Fans of 3D printing say it has the potential to revolutionize medicine—think 3D-printed skin, ears, bone scaffolds, and heart valves. Now, prosthetic ovaries made of gelatin have allowed mice to conceive and give birth to healthy offspring. Such engineered ovaries could one day be used to help restore fertility in cancer survivors rendered sterile by radiation or chemotherapy.
This “landmark study” is a “significant advance in the application of bioengineering to reproductive tissues,” says Mary Zelinski, a reproductive scientist at the Oregon National Primate Research Center in Beaverton who was not involved with the work.
The researchers used a 3D printer with a nozzle that fired gelatin, derived from the collagen that’s naturally found in animal ovaries. The scientists built the ovaries by printing various patterns of overlapping gelatin filaments on glass slides—like building with Lincoln Logs, but on a miniature scale: Each scaffold measured just 15 by 15 millimeters. The team then carefully inserted mouse follicles—spherical structures containing a growing egg surrounded by hormone-producing cells—into these “scaffolds.” The scaffolds that were more tightly woven hosted a higher fraction of surviving follicles after 8 days, an effect the team attributes to the follicles having better physical support.
The researchers then tested the more tightly woven scaffolds in live mice. The researchers punched out 2-millimeter circles through the scaffolds and implanted 40–50 follicles into each one, creating a “bioprosthetic” ovary. They then surgically removed the ovaries from seven mice and sutured the prosthetic ovaries in their place. The team showed that blood vessels from each mouse infiltrated the scaffolds. This vascularization is critical because it provides oxygen and nutrients to the follicles and allows hormones produced by the follicles to circulate in the blood stream.
The researchers allowed the mice to mate, and three of the females gave birth to healthy litters, the team reports today in Nature Communications. The mice that gave birth also lactated naturally, which demonstrated that the follicles embedded in the scaffolds produced normal levels of hormones.

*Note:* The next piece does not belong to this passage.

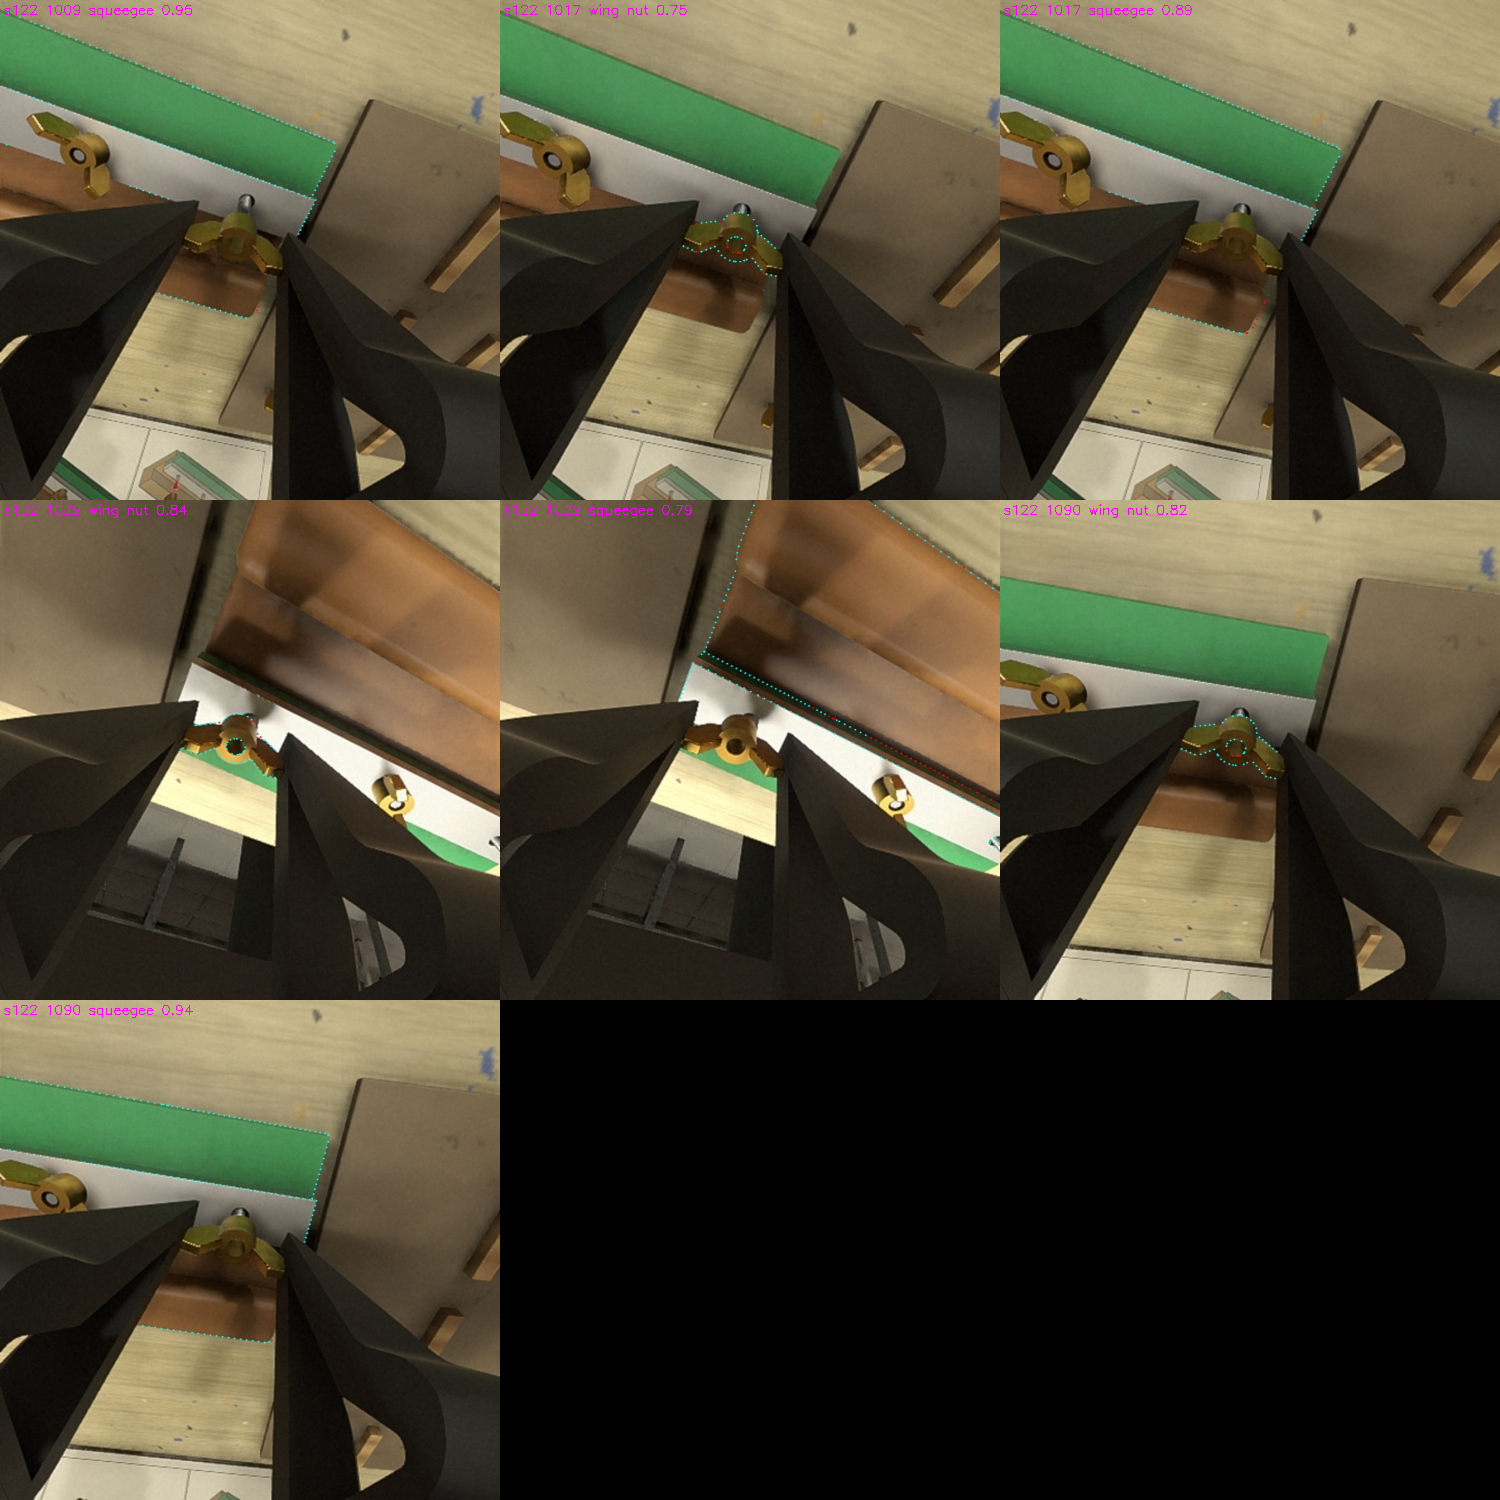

The team is hopeful that similar bioprosthetic ovaries can be implanted in human patients to restore fertility, using a patient’s own previously extracted follicles or donated samples. But that is a long way off. Ovarian scaffolds for humans will need to be specifically designed to host blood vessels because of their larger size, a challenge any large “printed” body part will have to overcome, says Nicolas Sigaux, a surgeon focused on medical applications of 3D printing at the Lyon-Sud Hospital Center in France. “Vascularization is the main limitation to printing large pieces of functional tissue.” Once this problem is solved, ready-to-implant organs should be possible with 3D bioprinting, he notes.